So if you’re like me and you suddenly realize that working out is fun and important in your life, you might wonder if you’re doing things right. One thing to make sure that you are doing things right is to be mindful. And to be mindful is to be fully aware of what you are doing. Be 100% with what you are doing. No thinking about what’s for dinner, no thinking about why the lady in the video is wearing red pants, no thinking about anything except the fact that you are working out.

If you really focus on working out, I think it’ll definitely have a great effect on what you’re aiming to achieve whether it’s health, weight loss or just some fun. Keep in mind I’m no expert and these are tips that work for me and not everyone.

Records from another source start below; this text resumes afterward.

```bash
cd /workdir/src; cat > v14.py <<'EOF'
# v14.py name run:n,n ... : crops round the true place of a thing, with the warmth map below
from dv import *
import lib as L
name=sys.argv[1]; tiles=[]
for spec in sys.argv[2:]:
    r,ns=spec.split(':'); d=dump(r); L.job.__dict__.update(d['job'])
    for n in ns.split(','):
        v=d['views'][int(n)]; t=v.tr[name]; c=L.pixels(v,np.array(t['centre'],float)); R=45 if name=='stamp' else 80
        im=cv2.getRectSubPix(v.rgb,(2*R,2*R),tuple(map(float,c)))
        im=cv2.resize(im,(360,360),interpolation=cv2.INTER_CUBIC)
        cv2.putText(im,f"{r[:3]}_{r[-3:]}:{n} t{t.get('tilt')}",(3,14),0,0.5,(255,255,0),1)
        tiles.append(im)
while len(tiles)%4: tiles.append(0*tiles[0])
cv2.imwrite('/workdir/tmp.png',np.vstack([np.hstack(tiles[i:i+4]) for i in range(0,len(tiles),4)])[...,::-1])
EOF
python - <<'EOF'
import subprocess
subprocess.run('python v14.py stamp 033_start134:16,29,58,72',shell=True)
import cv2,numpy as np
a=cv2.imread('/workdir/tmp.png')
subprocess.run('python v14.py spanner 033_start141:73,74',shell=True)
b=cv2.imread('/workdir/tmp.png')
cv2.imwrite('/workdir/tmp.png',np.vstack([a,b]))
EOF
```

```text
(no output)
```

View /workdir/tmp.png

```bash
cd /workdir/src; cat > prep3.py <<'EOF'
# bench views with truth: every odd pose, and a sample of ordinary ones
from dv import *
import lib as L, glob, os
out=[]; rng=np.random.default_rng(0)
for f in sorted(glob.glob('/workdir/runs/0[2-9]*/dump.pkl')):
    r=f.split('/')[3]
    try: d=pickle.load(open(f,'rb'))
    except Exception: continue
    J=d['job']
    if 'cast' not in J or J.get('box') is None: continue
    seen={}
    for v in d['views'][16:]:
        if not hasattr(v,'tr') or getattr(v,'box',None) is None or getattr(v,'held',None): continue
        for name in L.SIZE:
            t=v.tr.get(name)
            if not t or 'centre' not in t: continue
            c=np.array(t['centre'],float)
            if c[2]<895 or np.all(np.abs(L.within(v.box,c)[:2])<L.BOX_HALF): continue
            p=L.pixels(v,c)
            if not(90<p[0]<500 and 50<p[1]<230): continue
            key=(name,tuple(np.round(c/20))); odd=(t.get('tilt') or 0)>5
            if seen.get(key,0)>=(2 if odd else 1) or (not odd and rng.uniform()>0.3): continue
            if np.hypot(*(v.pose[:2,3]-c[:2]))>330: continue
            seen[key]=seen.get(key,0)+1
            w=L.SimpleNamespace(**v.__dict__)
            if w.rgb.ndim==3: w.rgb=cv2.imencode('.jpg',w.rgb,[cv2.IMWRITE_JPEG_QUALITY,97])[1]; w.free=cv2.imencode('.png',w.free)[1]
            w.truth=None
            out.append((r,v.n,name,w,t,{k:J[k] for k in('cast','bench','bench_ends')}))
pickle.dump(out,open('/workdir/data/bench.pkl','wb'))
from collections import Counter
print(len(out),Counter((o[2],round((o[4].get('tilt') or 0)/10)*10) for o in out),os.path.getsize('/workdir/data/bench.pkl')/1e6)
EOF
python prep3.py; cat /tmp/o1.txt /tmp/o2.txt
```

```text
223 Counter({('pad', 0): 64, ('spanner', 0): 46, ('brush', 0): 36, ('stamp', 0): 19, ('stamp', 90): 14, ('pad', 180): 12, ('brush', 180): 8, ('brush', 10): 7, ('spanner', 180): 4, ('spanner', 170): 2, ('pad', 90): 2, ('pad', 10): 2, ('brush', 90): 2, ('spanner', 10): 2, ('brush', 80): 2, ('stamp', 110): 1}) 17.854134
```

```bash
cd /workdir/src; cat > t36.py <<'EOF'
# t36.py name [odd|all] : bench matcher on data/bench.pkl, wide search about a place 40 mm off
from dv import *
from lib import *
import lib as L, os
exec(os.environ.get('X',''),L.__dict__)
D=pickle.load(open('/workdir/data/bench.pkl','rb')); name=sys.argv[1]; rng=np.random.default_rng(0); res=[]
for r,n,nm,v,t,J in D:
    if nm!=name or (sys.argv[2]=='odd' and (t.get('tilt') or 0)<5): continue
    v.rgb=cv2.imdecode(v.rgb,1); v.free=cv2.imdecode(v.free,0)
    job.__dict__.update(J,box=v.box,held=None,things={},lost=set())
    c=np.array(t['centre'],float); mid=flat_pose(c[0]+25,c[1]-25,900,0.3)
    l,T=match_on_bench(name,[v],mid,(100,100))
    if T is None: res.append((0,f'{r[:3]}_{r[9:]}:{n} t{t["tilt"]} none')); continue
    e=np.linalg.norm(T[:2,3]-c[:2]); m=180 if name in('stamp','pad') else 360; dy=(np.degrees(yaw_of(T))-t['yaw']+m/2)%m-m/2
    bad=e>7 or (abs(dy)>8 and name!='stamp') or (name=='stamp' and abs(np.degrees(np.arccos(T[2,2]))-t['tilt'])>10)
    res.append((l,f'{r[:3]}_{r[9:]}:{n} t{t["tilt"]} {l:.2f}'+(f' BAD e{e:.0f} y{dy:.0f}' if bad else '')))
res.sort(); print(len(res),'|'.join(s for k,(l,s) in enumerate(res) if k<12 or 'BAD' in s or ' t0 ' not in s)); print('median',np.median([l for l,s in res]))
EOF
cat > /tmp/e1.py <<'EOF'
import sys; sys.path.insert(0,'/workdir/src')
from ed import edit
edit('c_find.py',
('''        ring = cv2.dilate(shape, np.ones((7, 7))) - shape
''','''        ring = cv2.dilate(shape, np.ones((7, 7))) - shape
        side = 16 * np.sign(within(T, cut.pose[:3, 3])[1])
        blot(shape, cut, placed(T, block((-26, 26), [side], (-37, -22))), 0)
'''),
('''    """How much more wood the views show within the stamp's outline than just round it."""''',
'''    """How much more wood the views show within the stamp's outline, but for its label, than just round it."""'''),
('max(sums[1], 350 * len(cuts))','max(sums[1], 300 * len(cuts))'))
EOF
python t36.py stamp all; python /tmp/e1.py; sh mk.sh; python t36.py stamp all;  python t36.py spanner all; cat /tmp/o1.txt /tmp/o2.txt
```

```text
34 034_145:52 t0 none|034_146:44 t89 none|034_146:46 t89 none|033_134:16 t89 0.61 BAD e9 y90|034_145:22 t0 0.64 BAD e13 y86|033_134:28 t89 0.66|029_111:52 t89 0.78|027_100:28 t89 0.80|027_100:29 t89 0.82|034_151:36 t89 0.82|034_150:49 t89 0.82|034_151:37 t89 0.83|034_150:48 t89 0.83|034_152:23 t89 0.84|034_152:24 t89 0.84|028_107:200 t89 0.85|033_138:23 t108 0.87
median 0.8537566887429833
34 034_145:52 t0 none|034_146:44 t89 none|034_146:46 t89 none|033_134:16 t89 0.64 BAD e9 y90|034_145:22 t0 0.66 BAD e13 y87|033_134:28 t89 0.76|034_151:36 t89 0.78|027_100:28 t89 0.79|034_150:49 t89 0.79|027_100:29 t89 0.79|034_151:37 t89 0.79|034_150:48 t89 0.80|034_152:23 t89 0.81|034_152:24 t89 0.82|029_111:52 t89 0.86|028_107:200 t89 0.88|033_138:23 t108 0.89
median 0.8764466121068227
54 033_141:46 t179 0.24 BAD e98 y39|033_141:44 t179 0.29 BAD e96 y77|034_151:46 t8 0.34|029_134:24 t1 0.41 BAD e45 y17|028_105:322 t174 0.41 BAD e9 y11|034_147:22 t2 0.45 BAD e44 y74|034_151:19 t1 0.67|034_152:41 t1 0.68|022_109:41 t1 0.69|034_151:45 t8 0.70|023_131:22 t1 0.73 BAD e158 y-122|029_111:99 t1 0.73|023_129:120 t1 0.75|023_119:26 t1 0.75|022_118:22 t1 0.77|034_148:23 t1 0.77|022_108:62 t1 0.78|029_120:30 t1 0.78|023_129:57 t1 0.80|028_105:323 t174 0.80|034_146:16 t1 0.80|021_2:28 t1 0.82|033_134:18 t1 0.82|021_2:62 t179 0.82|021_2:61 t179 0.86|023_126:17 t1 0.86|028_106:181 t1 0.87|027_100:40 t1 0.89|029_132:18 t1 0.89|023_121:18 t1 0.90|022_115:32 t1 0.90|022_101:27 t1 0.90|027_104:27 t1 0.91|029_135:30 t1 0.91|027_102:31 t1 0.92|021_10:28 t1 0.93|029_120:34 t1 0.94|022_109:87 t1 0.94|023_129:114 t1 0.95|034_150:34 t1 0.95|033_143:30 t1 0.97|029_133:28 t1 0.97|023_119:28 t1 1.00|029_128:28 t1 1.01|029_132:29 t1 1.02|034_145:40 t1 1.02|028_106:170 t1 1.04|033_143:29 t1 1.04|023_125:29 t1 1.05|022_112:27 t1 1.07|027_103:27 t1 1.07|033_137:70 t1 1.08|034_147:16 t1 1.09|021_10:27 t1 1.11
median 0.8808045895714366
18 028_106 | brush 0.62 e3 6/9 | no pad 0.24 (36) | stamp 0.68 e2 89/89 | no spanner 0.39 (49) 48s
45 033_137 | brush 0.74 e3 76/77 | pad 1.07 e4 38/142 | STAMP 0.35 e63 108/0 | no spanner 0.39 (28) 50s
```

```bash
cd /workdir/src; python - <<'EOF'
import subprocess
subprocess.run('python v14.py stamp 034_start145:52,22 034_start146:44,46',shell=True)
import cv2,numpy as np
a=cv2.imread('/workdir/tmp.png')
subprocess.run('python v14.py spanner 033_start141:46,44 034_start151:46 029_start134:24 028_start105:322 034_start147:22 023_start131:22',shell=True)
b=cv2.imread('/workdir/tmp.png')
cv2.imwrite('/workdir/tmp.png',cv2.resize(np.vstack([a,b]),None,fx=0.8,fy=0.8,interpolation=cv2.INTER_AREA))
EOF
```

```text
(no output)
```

  1. Keep your eyes on the goal. What is it that you want to get from working out? Fun? Muscles? Energy? Think about it. As cheesy as it sounds, it’s always good to have some goals, long-term or not. If we don’t know why we’re doing something, it’s easy to give up because of the lack of commitment. Someone recently gave me a pretty dress so I have absolutely no reason to not have a goal (lol). While I’m working out, I like to be all “Hey, don’t you want to buy a new pair of jeans!? You don’t want to look good in that shirt? What about fantastic arms?” It’s a fun bickering session, basically, but remember not to be too harsh on yourself!
  2. Posture! Very important to prevent injuries. I watched a video of how two women lost some weight and it had a lot to do with their posture. They looked so much better after losing the slouch. I’ve always been guilty of slouching so I’ve always kind of hated doing structured workouts that required me to stand or balance in a certain way. But! working out has helped me to take notice of my posture all around the clock and it has also reduced the tiredness I feel when sitting up straight.
  3. Muscles/fat. What kind of muscles do you want to build? Or how much fat do you want to lose? When I’m doing weights, I like to think about my arms and the muscles that are working. If I don’t think about them, I might just end up putting too little or too much strength in my moves and using momentum to guide what should be deliberate movements. I know I used to strain my legs too much while carrying weights. There was some soreness in my arms the next day but on that same day I worked out, I felt like I hadn’t done a lot because I was thinking of something else. I highly recommend watching any workout video for the first time with sound because sometimes the person in the video will tell you what muscles you should be feeling.
  4. Fun! If the workout doesn’t suit you, find something that does. Even better, start out with something fun like dancing and the rest of your workout will go by in a flash. For the past few months, I’ve been guilty of being angry while working out. Working out is my outlet for negative emotions but inserting those negative emotions have made my workouts quite unpleasant. Maybe it helped me finish more reps, but lots of people talk to me when I’m working out so I’m trying to make an effort these days to stop being the nastiest person on earth. And yes, doing some kind of freestyle dancing after your warmups helps to set an awesome mood!!

I originally named this post “What you should think of while working out” but it sounded wrong because it felt like I was demanding people to do something that they may or may not do, so I changed it so people wouldn’t misunderstand that I’m some expert. Better to sound self-centered than to have people read the title and be all, Lady, don’t tell me what to do!! (lol)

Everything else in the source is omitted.